Семён заметил только это. Ему почему-то показалось, что у брата в настоящий момент там должно попахивать.
«Странно! О чём я думаю в эту минуту? Неужели не о чем больше подумать? Чертовщина какая-то!»
Он отогнал мешавшие сосредоточиться мысли. Эдик же пытался увлечь его, чтобы тот разделили его радость.
– Семён, я машину-то купил – огонь! И здесь, в России, можно отлично выбрать и купить. А все – Германия, Германия. Надо захотеть. Первый раз в жизни, новую!
Семён не слышал. Между ними была пропасть, в которой потонули бы многие миры, а не только слова Эдика, улетевшие в никуда. Он махнул рукой – не до тебя!
«Понимает ли, что произошло у меня? Кретин! Бестолочь! Задумывался ли? Он – мой брат! Что происходит в жизни в ту минуту, когда он об этом подумал?»
– Ладно, пойду. Звони, если что надо будет.
Это было всё, что услышал и чем подытожил тяжёлую думу Семёна брат. Направившись к выходу, он боком повернулся к лежащему Семёну. Шорты облегали полное бедро, и сквозь материю был виден прямоугольник шоколадки.

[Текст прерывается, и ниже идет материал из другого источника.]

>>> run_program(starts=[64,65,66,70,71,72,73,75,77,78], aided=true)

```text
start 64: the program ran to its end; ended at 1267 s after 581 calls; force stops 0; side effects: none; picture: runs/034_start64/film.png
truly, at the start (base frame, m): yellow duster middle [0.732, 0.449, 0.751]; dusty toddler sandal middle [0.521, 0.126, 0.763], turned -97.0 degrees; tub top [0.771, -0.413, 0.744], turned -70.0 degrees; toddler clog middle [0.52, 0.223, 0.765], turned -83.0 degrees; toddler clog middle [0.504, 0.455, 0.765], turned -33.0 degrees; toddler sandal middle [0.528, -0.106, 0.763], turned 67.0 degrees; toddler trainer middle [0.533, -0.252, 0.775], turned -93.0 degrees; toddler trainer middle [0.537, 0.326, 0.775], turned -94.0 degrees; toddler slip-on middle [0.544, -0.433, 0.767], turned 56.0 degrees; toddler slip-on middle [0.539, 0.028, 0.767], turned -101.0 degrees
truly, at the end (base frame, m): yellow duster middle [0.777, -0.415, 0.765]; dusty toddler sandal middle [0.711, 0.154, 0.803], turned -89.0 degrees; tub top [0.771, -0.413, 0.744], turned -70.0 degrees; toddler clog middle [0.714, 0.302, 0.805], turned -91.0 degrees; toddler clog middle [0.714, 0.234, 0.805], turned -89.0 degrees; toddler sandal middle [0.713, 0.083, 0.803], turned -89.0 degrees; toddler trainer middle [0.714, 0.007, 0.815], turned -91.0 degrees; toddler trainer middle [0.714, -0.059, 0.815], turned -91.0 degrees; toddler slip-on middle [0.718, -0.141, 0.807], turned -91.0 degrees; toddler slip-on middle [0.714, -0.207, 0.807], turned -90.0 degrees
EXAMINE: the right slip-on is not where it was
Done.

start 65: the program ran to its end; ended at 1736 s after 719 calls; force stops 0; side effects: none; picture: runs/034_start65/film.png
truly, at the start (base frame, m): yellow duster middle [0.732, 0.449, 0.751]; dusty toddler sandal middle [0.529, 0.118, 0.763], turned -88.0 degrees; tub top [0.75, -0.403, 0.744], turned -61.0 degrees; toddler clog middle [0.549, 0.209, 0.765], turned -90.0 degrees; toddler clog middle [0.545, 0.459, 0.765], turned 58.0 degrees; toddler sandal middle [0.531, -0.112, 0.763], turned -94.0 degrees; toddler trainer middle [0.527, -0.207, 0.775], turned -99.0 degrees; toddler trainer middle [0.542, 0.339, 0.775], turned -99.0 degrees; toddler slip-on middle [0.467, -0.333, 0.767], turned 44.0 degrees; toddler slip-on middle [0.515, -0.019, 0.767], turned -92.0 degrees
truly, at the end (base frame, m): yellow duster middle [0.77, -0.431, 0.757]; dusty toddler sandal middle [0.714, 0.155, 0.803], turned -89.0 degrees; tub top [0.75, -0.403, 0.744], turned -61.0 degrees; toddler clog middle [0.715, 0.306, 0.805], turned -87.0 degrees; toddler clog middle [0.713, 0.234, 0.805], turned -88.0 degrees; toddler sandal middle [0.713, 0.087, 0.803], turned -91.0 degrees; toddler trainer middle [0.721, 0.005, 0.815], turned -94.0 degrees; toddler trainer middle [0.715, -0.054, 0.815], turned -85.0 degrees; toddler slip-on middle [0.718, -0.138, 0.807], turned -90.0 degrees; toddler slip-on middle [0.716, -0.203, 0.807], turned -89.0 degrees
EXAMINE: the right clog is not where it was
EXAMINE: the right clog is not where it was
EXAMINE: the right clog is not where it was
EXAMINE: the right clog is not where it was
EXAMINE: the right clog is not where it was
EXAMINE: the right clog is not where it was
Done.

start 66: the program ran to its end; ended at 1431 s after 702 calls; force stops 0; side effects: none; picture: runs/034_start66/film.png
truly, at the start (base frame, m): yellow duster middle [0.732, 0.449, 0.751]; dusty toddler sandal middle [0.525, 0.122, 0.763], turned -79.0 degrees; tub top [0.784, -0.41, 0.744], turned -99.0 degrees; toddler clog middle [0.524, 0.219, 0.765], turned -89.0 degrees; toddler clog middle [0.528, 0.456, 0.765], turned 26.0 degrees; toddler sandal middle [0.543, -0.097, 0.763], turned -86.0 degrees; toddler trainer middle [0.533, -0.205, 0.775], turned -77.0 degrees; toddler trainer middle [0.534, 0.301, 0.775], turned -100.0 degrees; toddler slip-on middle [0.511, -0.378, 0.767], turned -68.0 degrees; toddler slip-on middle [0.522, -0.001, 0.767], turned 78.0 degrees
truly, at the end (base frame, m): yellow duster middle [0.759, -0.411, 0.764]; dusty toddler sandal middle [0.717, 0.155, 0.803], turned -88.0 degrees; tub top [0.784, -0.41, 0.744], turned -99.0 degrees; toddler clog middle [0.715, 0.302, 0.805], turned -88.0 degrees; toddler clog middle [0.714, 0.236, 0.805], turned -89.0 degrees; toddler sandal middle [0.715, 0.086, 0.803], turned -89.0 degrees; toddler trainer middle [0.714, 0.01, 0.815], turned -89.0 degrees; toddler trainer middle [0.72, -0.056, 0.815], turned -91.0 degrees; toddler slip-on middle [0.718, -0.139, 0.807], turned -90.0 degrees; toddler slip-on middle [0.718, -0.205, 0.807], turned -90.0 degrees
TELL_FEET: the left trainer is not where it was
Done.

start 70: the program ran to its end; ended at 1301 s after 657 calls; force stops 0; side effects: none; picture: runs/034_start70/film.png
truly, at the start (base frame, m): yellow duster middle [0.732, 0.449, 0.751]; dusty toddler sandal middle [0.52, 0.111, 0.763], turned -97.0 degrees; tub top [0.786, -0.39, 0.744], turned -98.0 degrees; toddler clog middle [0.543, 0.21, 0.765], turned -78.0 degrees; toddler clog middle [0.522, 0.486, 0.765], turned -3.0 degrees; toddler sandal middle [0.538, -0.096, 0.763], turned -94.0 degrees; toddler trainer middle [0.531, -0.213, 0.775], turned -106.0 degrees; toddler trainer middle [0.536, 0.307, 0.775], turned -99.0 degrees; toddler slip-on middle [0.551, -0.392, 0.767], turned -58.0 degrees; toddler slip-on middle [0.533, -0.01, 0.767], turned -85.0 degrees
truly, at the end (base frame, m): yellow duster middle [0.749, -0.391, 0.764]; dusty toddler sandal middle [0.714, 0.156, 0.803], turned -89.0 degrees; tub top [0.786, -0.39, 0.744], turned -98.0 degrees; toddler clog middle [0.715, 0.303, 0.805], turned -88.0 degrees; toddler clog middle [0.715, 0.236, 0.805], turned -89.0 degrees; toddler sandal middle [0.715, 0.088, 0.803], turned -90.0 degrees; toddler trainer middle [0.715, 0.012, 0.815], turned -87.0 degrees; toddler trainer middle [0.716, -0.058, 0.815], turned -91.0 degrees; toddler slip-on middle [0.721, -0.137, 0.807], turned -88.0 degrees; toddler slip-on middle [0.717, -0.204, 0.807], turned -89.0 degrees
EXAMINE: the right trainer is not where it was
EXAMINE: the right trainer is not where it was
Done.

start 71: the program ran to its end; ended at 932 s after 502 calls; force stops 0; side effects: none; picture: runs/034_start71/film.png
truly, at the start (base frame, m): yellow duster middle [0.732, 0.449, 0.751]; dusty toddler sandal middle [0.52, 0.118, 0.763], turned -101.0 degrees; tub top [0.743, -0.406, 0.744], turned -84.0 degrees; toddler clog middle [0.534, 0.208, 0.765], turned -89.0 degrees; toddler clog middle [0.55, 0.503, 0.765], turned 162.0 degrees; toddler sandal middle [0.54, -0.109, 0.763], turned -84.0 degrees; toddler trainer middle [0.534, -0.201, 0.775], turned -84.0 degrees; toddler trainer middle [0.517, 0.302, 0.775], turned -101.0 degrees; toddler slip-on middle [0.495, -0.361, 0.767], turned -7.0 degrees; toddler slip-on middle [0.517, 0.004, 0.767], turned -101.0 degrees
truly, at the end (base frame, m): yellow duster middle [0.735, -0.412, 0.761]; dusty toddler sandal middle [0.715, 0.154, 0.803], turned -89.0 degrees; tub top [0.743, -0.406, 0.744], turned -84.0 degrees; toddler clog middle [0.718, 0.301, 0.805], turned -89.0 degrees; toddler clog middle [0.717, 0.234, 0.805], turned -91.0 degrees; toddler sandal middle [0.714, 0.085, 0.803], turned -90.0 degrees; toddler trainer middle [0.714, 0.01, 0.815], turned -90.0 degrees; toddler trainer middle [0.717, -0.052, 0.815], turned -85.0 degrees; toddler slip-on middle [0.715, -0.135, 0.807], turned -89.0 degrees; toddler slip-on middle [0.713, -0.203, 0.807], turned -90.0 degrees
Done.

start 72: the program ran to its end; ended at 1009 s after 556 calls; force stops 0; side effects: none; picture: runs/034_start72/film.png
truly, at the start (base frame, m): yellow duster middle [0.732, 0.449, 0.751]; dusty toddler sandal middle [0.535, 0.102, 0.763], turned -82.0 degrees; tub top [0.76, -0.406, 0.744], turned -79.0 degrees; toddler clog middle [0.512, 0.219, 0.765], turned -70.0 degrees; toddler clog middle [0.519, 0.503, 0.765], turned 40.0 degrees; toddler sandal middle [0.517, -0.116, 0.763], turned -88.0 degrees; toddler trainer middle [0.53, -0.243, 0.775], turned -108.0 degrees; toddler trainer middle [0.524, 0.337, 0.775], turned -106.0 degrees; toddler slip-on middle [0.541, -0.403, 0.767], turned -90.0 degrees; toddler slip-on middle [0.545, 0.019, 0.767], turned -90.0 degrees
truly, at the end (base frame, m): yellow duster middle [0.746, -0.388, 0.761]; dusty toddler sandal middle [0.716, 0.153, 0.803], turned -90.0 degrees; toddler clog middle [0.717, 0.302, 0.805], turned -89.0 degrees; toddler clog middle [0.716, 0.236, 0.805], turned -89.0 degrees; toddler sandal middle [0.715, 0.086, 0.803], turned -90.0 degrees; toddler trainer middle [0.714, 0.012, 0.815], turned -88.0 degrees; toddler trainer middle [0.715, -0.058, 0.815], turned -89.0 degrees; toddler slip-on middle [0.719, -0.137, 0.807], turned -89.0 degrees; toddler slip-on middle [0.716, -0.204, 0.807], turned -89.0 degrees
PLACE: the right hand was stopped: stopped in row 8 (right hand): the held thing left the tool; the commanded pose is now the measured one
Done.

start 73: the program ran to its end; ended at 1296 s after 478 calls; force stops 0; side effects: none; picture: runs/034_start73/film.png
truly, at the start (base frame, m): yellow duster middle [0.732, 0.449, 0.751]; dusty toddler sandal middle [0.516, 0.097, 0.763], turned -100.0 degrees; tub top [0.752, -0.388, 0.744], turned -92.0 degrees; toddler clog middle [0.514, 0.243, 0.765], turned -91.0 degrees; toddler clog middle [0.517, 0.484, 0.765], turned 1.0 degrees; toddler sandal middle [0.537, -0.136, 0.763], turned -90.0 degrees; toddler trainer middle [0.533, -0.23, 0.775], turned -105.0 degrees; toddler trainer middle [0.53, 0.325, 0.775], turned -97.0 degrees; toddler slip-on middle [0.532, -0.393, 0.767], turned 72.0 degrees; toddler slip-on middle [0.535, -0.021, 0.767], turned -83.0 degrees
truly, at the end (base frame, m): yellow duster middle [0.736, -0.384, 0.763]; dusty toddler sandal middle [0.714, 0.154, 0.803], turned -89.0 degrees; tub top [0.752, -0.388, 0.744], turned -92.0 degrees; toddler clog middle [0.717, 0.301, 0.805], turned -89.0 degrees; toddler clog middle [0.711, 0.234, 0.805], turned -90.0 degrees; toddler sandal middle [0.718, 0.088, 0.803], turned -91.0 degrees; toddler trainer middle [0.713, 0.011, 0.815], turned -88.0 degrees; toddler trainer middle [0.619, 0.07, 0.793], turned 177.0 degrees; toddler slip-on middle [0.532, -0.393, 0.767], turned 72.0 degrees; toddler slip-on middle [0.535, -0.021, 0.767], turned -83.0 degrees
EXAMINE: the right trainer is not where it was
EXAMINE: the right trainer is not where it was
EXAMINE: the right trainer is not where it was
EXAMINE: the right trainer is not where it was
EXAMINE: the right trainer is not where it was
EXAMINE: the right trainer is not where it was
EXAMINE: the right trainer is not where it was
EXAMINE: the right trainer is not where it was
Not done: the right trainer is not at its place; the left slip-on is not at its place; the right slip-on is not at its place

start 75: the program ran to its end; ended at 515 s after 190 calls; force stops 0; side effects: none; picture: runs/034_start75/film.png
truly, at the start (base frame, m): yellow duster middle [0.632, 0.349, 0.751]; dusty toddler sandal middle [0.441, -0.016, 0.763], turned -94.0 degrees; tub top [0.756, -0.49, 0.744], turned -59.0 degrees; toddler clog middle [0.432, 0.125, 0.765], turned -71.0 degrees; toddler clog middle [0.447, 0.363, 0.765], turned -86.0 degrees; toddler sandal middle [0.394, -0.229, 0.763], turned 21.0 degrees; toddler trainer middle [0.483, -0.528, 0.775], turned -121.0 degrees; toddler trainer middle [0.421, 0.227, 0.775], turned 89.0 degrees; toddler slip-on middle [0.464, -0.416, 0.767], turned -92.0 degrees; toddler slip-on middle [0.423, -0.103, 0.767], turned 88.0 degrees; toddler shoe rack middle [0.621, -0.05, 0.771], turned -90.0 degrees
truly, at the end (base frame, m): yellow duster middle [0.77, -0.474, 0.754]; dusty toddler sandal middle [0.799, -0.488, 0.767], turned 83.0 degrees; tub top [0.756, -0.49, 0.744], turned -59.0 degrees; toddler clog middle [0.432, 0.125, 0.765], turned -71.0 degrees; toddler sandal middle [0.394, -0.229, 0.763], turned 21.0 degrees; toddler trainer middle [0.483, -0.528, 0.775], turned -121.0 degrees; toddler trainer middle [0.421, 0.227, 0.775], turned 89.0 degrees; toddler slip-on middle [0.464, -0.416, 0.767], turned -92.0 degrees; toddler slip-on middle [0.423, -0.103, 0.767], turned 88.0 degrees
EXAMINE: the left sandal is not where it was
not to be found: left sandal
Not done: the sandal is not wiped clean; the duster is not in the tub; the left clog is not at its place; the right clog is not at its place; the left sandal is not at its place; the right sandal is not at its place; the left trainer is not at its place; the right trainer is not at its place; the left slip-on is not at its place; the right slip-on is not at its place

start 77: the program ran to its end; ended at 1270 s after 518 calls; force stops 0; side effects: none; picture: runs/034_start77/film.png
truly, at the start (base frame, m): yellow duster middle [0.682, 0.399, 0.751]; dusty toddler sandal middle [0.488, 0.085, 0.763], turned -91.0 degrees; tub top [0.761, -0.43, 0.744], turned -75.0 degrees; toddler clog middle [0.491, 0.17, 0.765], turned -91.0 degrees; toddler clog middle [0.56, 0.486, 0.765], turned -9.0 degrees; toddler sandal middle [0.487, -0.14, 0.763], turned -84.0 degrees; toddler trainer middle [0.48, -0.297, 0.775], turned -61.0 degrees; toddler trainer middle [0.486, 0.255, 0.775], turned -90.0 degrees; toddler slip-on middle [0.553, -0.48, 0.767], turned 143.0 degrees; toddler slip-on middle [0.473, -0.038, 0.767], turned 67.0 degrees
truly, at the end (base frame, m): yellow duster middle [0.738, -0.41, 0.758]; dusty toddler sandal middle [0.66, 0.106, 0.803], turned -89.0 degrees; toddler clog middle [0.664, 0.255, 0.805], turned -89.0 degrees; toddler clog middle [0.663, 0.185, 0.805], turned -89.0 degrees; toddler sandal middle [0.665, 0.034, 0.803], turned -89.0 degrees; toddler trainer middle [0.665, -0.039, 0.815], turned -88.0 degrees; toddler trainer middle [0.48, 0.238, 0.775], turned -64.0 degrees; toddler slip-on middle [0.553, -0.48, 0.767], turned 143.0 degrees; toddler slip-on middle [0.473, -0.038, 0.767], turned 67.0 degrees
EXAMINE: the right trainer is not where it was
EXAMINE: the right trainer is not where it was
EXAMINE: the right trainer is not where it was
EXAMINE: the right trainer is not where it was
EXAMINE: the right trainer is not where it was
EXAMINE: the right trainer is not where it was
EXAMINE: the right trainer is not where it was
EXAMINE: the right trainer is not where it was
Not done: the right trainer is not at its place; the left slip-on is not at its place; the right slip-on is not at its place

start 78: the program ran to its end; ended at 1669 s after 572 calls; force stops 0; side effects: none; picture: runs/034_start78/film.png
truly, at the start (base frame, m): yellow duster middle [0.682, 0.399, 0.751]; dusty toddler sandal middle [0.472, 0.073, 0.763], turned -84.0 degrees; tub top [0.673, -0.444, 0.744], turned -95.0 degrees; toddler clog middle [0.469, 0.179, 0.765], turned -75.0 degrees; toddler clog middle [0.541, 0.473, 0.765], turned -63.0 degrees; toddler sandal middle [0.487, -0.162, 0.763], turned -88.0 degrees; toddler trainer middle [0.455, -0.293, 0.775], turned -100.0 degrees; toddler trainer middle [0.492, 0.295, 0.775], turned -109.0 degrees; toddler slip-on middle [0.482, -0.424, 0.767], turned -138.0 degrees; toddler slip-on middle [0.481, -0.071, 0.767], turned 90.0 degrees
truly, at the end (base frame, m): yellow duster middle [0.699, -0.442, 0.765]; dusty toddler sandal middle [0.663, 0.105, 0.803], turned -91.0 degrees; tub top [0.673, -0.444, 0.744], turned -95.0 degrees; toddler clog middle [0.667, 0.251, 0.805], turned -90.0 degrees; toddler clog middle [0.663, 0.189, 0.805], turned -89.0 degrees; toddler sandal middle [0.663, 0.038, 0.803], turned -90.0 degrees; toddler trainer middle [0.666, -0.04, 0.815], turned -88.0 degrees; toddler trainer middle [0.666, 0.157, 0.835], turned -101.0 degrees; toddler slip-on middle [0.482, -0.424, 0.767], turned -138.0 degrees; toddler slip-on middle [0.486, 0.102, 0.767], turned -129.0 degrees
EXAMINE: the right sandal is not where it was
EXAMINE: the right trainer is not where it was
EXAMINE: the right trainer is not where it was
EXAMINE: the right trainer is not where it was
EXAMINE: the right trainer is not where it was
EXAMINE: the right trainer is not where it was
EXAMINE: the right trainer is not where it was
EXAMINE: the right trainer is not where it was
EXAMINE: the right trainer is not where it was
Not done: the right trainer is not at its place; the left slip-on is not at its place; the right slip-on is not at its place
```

– Давай-давай, – одними губами проводил его Семён.
Протянуло сквозняком. По подъезду были слышны шаги. Кто-то проскакивал по нескольку ступенек. В окно были слышны пиканье подъездной двери, щёлкающий стрёкот стартера. Тюкающий звук мотора взмывал и удлинялся в сплошную звуковую нить.
Маша гремела посудой на кухне. Гробовая тишина раздражала её. Включать телевизор она благоразумно не стала. Зловещее чувство пронизывало её. Семён не окликал, не спрашивал, не разговаривал с ней. Она зашла в комнату. Он умиротворённо лежал, положив под голову руки. Увидев её переживающий взгляд, Семён улыбнулся.